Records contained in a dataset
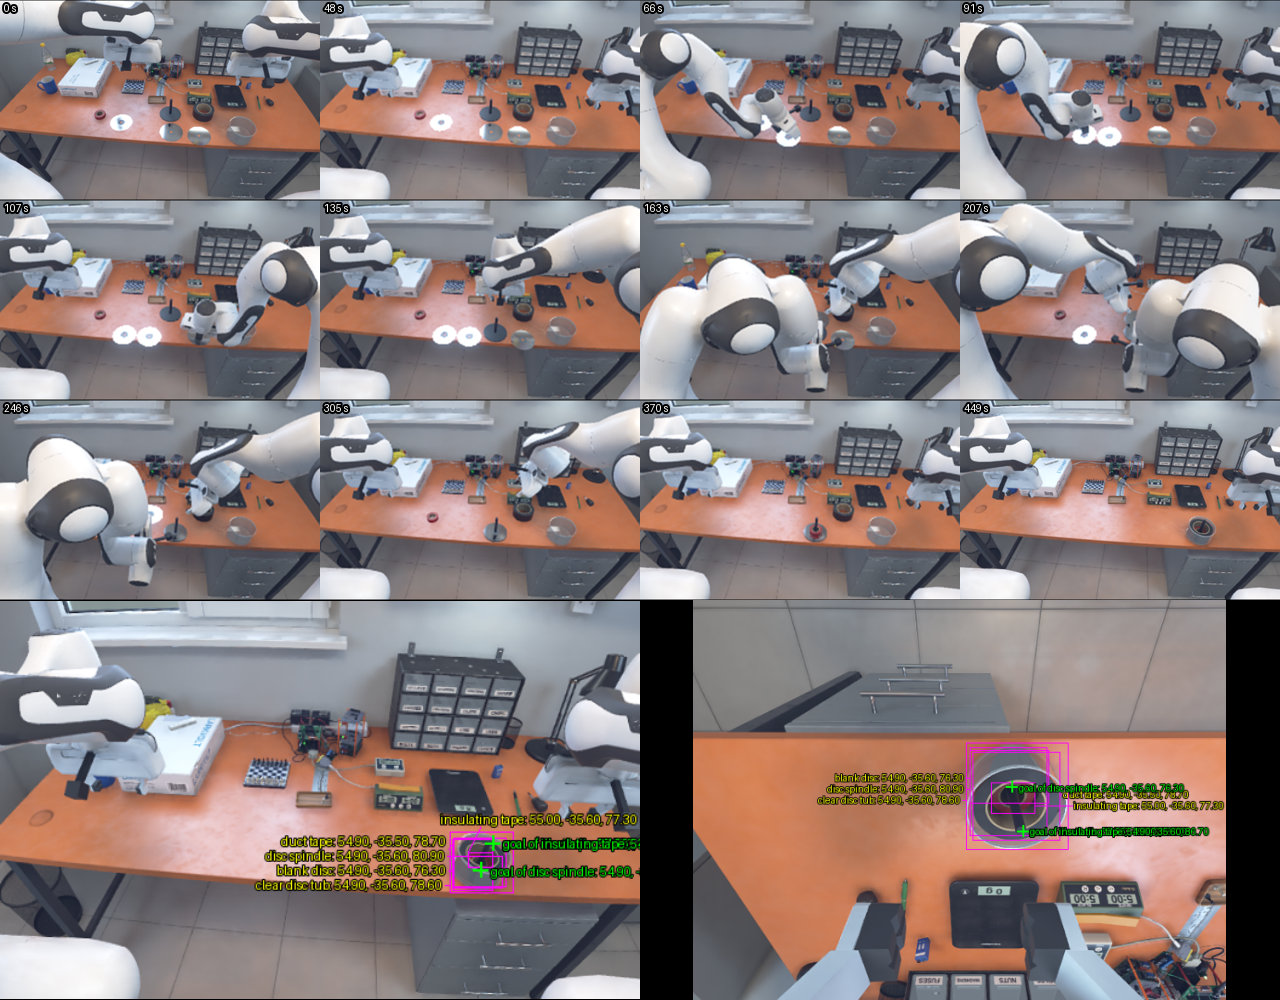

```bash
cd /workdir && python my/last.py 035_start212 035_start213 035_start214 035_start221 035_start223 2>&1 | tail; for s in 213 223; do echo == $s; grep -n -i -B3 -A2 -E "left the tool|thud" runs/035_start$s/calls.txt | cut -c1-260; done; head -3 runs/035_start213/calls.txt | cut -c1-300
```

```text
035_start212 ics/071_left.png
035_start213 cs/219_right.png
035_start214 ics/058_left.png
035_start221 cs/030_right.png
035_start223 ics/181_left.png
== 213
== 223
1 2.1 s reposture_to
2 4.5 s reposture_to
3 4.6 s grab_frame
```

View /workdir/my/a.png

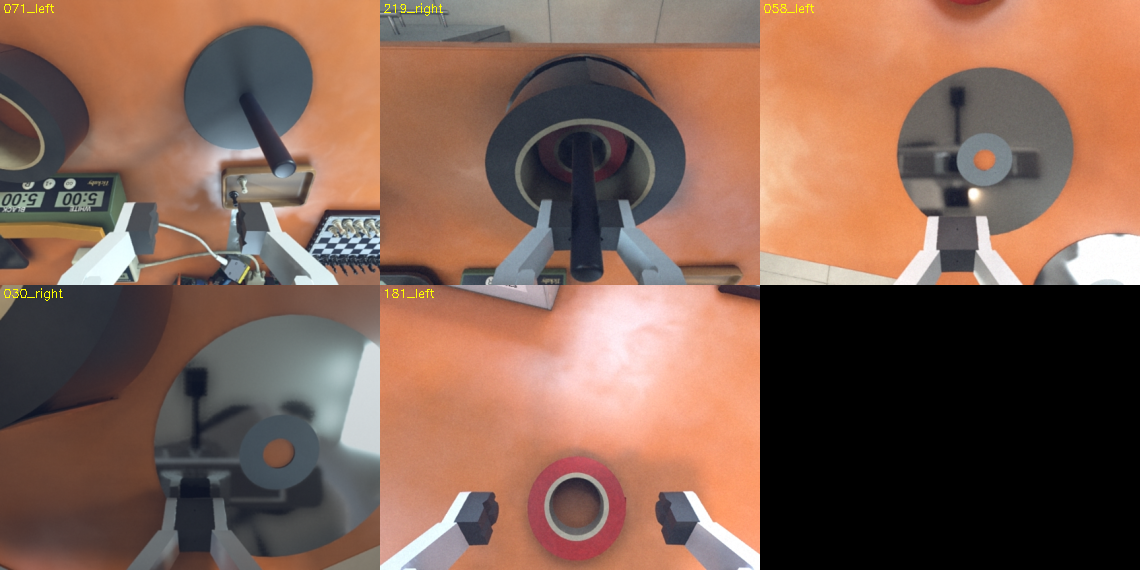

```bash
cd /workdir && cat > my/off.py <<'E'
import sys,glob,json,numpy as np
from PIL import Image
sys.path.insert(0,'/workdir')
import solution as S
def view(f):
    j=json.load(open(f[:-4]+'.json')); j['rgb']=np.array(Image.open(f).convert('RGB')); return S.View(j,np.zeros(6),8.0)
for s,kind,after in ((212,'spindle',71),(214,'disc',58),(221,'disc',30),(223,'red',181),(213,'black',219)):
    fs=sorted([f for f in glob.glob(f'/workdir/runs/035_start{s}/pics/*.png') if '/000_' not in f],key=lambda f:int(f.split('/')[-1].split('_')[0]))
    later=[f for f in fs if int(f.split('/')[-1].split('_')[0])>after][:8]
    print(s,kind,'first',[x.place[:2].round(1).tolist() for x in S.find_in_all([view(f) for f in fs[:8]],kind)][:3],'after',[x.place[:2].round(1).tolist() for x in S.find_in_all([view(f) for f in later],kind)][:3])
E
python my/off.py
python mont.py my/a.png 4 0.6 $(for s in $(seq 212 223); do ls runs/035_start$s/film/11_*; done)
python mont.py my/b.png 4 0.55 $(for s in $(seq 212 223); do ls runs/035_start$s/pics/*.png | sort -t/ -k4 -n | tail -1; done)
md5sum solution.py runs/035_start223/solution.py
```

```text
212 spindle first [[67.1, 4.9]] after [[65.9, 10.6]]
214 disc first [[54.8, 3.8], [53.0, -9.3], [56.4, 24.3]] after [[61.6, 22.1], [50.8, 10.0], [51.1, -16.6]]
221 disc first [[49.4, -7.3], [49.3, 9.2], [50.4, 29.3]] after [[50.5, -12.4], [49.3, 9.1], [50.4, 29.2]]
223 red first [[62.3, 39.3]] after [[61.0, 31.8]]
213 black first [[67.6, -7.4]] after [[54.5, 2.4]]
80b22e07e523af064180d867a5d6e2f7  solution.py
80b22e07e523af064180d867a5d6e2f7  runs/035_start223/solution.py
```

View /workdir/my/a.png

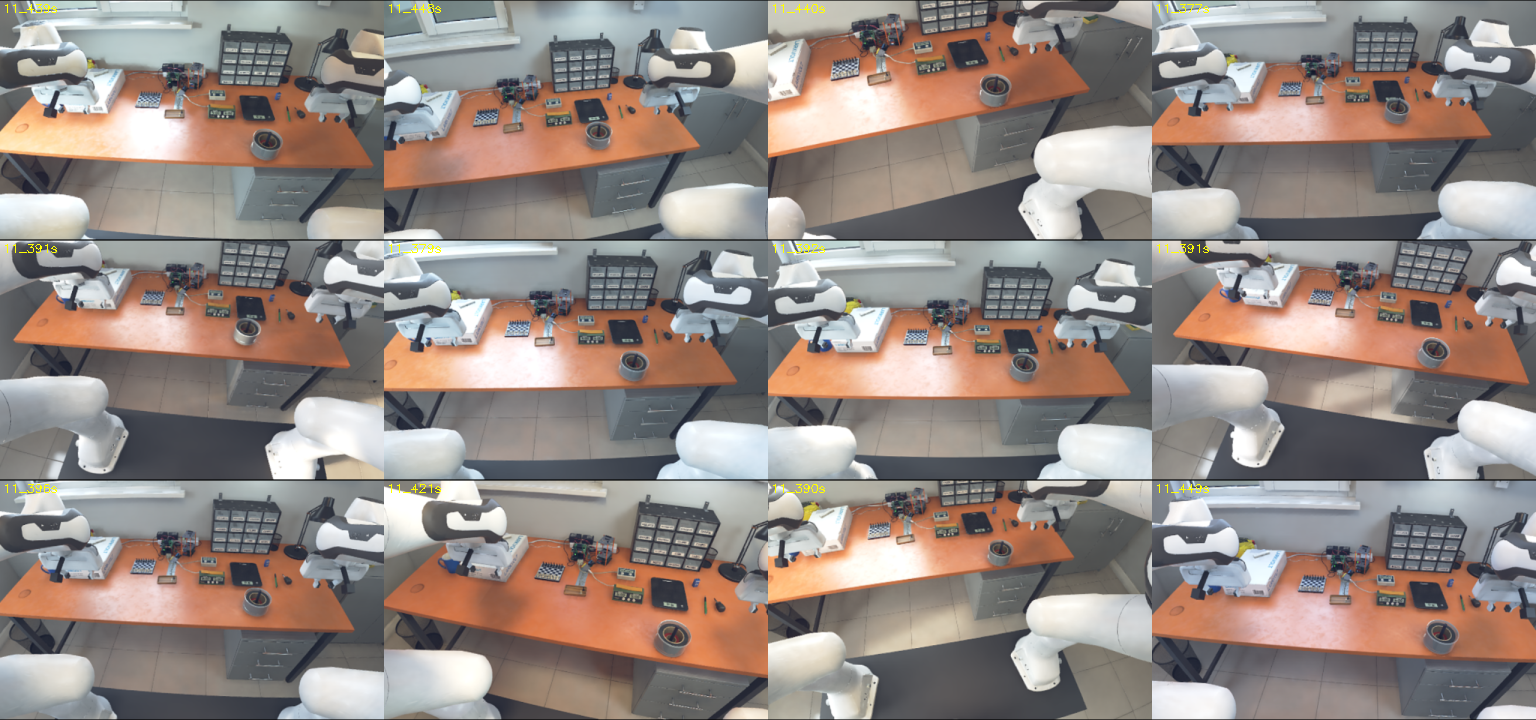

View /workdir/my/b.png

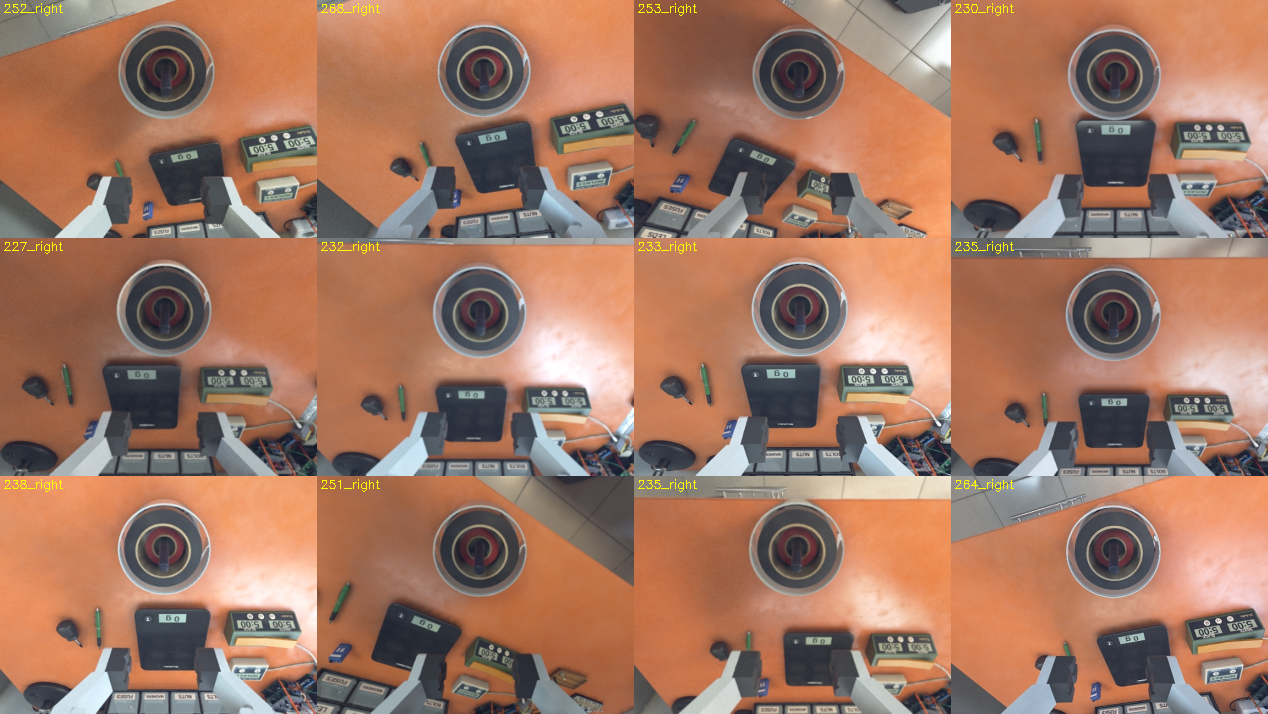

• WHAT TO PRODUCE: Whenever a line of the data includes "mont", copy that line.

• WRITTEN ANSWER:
python mont.py my/a.png 4 0.6 $(for s in $(seq 212 223); do ls runs/035_start$s/film/11_*; done)
python mont.py my/b.png 4 0.55 $(for s in $(seq 212 223); do ls runs/035_start$s/pics/*.png | sort -t/ -k4 -n | tail -1; done)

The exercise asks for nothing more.